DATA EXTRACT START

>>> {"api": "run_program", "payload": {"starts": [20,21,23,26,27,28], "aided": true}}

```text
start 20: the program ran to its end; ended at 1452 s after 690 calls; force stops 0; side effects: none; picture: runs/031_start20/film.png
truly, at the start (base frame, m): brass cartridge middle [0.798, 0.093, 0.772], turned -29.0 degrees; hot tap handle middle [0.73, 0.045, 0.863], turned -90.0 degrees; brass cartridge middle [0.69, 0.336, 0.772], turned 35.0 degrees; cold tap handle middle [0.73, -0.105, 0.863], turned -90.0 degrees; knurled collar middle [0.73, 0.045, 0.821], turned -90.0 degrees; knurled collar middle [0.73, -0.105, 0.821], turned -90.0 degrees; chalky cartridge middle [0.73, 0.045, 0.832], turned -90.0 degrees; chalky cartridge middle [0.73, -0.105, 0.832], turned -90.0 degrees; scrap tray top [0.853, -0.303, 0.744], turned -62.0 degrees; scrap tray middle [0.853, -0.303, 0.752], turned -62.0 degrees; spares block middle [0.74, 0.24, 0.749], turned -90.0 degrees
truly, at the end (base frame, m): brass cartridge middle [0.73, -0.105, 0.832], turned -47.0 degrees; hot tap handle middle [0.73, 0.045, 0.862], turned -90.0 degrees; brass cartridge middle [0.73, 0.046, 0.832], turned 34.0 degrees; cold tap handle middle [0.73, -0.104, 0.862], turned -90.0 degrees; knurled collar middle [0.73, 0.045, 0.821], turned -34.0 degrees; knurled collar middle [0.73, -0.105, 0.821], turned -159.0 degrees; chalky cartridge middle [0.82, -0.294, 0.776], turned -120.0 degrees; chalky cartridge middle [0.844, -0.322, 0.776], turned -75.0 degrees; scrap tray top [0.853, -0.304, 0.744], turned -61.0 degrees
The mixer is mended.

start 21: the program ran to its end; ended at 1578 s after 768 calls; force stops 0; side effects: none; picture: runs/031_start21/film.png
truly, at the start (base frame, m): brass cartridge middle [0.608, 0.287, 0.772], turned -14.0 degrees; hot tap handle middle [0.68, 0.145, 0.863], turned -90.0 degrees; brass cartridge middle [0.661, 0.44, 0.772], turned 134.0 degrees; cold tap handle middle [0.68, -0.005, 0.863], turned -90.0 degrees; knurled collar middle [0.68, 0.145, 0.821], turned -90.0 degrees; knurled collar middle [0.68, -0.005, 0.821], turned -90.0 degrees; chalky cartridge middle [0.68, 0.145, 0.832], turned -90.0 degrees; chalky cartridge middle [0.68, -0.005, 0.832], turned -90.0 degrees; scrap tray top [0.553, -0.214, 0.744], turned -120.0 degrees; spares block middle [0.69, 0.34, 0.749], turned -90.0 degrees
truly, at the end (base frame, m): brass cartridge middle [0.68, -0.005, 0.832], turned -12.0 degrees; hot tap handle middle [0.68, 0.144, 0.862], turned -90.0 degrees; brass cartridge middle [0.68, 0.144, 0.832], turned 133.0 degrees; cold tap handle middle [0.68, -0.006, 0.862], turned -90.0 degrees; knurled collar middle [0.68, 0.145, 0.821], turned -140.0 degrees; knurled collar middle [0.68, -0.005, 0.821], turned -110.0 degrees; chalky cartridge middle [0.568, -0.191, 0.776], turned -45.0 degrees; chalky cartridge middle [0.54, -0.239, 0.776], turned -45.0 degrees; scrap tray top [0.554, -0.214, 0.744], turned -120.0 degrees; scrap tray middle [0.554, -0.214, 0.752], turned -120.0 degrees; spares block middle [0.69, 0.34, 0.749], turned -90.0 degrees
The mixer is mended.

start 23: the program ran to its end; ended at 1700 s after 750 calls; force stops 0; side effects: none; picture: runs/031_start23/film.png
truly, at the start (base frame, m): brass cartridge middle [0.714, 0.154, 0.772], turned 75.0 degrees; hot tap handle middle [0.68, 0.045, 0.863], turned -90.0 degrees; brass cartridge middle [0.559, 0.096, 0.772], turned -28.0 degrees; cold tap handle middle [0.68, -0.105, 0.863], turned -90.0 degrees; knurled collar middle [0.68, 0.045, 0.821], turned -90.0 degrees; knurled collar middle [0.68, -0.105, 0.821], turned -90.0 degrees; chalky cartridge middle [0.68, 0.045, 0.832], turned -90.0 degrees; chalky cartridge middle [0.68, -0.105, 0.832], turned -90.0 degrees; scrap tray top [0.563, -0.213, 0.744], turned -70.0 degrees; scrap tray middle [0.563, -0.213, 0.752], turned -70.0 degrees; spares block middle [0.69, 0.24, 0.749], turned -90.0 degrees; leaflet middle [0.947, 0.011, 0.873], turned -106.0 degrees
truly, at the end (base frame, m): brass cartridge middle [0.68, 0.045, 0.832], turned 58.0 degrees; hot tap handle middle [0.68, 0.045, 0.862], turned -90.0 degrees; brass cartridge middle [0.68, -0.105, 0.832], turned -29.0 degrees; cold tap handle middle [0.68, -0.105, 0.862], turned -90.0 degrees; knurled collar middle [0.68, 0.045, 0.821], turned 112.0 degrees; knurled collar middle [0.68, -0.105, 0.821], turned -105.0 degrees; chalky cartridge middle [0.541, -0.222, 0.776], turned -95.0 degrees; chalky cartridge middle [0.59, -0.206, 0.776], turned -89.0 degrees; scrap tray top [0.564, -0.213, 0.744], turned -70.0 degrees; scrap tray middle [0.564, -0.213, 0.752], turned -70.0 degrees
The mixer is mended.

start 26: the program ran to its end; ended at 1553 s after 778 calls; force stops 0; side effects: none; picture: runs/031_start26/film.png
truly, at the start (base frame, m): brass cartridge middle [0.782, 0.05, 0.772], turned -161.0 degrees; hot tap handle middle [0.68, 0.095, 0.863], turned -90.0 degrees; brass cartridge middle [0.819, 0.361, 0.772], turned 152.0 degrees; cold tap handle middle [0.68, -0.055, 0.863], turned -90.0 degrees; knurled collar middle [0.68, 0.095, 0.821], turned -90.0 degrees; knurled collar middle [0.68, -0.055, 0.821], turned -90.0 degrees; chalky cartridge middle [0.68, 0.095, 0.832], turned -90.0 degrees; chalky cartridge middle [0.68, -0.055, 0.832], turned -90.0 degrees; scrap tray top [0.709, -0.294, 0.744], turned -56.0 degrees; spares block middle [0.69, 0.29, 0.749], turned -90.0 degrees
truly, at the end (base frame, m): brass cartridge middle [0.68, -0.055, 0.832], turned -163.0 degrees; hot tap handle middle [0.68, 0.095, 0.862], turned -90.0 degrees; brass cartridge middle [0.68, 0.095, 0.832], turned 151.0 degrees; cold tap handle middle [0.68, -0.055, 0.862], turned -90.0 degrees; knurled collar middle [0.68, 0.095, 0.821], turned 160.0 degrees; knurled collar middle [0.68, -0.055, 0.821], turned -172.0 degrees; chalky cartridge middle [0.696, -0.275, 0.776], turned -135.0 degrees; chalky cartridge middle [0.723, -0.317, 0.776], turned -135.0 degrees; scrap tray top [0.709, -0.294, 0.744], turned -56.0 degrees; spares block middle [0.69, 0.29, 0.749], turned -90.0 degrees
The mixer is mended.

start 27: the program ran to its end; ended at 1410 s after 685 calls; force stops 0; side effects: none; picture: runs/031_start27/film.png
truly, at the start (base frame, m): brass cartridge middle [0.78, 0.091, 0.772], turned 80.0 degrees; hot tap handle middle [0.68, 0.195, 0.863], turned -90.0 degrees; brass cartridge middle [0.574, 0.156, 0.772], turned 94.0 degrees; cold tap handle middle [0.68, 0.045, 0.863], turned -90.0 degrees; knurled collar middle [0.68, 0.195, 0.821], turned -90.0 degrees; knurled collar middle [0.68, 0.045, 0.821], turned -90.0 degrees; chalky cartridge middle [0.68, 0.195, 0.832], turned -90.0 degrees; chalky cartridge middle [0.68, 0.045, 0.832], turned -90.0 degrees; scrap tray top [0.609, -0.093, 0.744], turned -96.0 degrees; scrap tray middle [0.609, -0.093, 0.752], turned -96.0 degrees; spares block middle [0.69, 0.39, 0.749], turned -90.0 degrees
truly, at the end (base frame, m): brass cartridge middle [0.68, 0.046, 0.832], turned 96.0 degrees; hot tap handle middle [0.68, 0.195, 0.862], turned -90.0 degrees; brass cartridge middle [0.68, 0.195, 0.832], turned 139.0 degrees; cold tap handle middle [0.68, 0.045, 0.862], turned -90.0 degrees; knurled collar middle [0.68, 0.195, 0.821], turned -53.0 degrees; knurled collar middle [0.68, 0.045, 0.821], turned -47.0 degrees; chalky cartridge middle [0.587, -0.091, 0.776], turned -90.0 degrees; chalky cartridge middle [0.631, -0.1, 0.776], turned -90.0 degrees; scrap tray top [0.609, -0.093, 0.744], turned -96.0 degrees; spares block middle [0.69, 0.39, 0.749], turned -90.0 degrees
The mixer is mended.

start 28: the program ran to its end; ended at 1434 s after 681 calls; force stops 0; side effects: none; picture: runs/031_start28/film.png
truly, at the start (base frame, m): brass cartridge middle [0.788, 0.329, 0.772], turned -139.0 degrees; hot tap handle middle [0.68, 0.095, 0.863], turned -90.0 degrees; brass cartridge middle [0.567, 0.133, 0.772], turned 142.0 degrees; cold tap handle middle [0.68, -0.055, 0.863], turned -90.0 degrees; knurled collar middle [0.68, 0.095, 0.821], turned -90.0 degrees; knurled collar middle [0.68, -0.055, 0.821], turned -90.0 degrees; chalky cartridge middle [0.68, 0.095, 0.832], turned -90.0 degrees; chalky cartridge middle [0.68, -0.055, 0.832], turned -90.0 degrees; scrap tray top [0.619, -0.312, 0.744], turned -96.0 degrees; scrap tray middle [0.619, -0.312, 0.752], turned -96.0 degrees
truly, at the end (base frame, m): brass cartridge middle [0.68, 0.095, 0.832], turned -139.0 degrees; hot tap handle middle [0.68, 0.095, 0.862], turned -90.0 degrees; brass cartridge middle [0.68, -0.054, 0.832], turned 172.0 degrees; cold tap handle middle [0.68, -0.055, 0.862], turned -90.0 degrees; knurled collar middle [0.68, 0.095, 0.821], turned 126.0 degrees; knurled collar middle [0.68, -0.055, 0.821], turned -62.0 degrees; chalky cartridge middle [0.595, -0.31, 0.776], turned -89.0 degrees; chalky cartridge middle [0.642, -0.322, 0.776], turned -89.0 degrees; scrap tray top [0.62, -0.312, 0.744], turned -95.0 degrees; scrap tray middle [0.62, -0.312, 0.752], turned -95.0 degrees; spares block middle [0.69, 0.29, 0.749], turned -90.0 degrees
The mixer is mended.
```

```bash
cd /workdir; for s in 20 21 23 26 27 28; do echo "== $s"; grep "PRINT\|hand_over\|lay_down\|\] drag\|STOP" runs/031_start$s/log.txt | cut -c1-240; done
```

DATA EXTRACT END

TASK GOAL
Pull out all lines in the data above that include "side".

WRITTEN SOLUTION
start 20: the program ran to its end; ended at 1452 s after 690 calls; force stops 0; side effects: none; picture: runs/031_start20/film.png
start 21: the program ran to its end; ended at 1578 s after 768 calls; force stops 0; side effects: none; picture: runs/031_start21/film.png
start 23: the program ran to its end; ended at 1700 s after 750 calls; force stops 0; side effects: none; picture: runs/031_start23/film.png
start 26: the program ran to its end; ended at 1553 s after 778 calls; force stops 0; side effects: none; picture: runs/031_start26/film.png
start 27: the program ran to its end; ended at 1410 s after 685 calls; force stops 0; side effects: none; picture: runs/031_start27/film.png
start 28: the program ran to its end; ended at 1434 s after 681 calls; force stops 0; side effects: none; picture: runs/031_start28/film.png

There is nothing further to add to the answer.